À trois heures après midi, le général Vandamme déboucha avec son corps sur Gilly.
Le maréchal Grouchy arriva avec la cavalerie du général Exelmans.
L’ennemi occupait la gauche de la position de Fleurus. À cinq heures après midi, l’Empereur ordonna l’attaque. La position fut tournée et enlevée. Les quatre escadrons de service de la Garde, commandés par le général Letort, aide de camp de l’Empereur, enfoncèrent trois carrés; les 26e, 27e et 28e régiments prussiens furent mis en déroute. Nos escadrons sabrèrent 4 ou 500 hommes et firent 1,500 prisonniers.
Pendant ce temps, le général Reille passait la Sambre à Marchienne-au-Pont, pour se porter sur Gosselies avec les divisions du prince Jérôme et du général Bachelu, attaquait l’ennemi, lui faisait 250 prisonniers et le poursuivait sur la route de Bruxelles.
Nous devînmes ainsi maîtres de toute la position de Fleurus.
À huit heures du soir, l’Empereur rentra à son quartier général à Charleroi.
Cette journée coûte à l’ennemi cinq pièces de canon et 2,000 hommes, dont 1,000 prisonniers. Notre perte est de 10 hommes tués et de 80 blessés, la plupart des escadrons de service, qui ont fait les charges, et des trois escadrons du 20e de dragons, qui ont aussi chargé un carré avec la plus grande intrépidité. Notre perte, légère quant au nombre, a été sensible à l’Empereur, par la blessure grave qu’a reçue le général Letort, son aide de camp, en chargeant à la tête des escadrons de service. Cet officier est de la plus grande distinction. Il a été frappé d’une balle au bas-ventre, et le chirurgien fait craindre que sa blessure ne soit mortelle.

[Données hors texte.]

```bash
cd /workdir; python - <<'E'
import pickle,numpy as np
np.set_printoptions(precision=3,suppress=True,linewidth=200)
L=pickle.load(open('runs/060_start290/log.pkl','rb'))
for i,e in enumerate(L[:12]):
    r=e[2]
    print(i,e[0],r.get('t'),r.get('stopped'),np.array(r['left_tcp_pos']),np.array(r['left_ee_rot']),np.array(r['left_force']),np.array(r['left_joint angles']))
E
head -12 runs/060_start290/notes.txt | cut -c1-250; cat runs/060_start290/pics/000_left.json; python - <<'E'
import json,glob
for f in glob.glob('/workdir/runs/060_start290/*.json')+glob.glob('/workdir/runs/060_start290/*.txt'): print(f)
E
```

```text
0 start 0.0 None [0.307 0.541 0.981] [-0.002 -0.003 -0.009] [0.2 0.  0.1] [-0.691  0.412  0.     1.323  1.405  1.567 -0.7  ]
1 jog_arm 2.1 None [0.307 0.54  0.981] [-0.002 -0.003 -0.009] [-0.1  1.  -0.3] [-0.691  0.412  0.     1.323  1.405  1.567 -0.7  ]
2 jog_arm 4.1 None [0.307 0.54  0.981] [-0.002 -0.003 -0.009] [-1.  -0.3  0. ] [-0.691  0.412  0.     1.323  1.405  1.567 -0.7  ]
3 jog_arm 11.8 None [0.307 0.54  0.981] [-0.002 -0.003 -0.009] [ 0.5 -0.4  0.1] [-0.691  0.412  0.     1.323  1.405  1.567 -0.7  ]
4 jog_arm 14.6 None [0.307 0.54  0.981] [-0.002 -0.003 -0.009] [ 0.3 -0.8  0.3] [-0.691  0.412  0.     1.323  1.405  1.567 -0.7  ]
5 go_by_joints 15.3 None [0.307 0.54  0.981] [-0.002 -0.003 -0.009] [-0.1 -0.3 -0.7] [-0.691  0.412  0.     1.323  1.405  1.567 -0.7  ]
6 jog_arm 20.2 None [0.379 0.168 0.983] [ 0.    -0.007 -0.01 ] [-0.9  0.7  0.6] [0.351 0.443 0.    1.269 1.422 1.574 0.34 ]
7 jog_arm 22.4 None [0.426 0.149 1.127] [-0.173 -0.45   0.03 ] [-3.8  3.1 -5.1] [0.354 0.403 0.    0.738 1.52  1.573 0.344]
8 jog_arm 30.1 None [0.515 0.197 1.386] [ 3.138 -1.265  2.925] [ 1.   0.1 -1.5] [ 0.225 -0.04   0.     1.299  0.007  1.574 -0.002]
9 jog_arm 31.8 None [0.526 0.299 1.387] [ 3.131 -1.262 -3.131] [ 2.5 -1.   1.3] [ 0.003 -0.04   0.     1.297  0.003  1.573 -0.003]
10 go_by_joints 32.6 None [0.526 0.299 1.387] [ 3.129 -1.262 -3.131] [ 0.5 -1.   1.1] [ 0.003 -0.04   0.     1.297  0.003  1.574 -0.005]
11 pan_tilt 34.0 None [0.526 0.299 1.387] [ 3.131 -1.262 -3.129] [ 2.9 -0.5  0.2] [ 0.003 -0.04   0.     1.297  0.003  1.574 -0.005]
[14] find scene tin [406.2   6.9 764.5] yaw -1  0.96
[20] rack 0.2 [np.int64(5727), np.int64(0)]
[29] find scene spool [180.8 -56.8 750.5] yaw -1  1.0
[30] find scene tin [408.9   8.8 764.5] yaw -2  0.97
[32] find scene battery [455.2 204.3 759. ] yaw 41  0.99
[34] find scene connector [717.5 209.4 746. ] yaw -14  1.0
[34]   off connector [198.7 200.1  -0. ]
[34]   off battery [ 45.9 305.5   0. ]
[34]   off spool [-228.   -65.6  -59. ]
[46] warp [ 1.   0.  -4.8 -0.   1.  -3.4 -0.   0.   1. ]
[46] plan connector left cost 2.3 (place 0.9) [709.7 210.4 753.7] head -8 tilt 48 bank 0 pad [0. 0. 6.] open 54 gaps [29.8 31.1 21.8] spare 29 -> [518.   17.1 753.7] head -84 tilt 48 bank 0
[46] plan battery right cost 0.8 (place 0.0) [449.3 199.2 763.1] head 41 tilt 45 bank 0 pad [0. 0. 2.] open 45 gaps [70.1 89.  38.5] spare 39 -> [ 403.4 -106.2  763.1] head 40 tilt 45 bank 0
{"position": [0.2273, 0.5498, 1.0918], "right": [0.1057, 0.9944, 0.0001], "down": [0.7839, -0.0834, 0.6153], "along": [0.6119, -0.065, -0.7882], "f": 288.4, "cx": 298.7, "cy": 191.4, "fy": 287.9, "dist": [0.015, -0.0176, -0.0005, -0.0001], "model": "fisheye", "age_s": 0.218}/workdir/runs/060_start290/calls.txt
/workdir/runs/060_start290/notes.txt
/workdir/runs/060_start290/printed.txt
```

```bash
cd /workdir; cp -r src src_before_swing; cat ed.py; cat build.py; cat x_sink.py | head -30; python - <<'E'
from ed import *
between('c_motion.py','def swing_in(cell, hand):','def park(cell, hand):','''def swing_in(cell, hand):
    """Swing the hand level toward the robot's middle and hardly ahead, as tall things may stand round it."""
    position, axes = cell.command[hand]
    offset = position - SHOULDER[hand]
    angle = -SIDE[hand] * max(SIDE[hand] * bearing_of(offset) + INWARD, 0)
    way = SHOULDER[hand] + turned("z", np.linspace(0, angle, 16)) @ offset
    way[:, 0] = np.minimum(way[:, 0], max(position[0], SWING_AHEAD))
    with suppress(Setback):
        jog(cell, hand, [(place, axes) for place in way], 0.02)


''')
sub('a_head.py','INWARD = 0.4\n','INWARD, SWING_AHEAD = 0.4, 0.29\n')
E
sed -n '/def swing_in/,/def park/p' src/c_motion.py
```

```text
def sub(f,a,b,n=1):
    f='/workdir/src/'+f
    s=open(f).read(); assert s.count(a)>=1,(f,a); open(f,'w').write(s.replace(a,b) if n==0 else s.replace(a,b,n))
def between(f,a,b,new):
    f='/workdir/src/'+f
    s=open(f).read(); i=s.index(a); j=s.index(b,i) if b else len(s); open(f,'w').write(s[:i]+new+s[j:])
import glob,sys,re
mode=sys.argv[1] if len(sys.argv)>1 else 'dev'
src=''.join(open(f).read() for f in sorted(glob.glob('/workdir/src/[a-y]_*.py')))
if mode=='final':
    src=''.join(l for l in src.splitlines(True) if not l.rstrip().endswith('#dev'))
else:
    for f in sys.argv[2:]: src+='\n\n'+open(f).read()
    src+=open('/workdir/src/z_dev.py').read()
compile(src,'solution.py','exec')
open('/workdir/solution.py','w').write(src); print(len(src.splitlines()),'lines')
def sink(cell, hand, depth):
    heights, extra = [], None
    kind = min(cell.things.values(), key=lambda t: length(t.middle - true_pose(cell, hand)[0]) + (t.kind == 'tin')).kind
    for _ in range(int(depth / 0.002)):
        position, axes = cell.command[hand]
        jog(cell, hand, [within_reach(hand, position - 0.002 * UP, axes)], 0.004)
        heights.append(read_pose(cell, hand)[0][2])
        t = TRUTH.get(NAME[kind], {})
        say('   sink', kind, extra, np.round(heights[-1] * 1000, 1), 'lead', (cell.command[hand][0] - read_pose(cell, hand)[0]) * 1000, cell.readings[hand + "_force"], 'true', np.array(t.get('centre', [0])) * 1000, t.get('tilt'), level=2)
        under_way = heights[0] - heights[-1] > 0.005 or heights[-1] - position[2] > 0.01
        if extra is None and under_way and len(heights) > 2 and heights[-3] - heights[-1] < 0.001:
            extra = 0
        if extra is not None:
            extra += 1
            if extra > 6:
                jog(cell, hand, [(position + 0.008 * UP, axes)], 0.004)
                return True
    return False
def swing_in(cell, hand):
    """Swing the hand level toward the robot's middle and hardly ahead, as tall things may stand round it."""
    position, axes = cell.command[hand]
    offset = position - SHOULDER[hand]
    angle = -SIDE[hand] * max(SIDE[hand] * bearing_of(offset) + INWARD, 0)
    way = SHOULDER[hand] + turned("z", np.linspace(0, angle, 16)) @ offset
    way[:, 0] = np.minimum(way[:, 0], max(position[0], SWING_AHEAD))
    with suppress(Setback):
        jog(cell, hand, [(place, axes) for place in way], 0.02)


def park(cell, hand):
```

Nous avons trouvé à Charleroi quelques magasins. La joie des Belges ne saurait se décrire. Il y a des villages qui, à la vue de leurs libérateurs, ont formé des danses, et partout c’est un élan qui part du cœur.
Dans le rapport de l’état-major général, on insérera les noms des officiers et soldats qui se sont distingués.
L’Empereur a donné le commandement de la gauche au prince de la Moskova, qui a eu le soir son quartier général aux Quatre-Chemins (Les Quatre-Bras), sur la route de Bruxelles.
Le duc de Trévise, à qui l’Empereur avait donné le commandement de la jeune Garde, est resté à Beaumont, malade d’une sciatique qui l’a forcé de se mettre au lit.
Le 4e corps, commandé par le général Gérard, arrive ce soir à Châtelet. Le général Gérard a rendu compte que le lieutenant général Bourmont, le colonel Clouet et le chef d’escadron Villoutreys ont passé à l’ennemi. Un lieutenant du H6 de chasseurs a également passé à l’ennemi. Le major général a ordonné que ces déserteurs fussent sur-le-champ jugés conformément aux lois.
Rien ne peut peindre le bon esprit et l’ardeur de l’armée. Elle regarde comme un événement heureux la désertion de ce petit nombre de traîtres, qui se démasquent ainsi.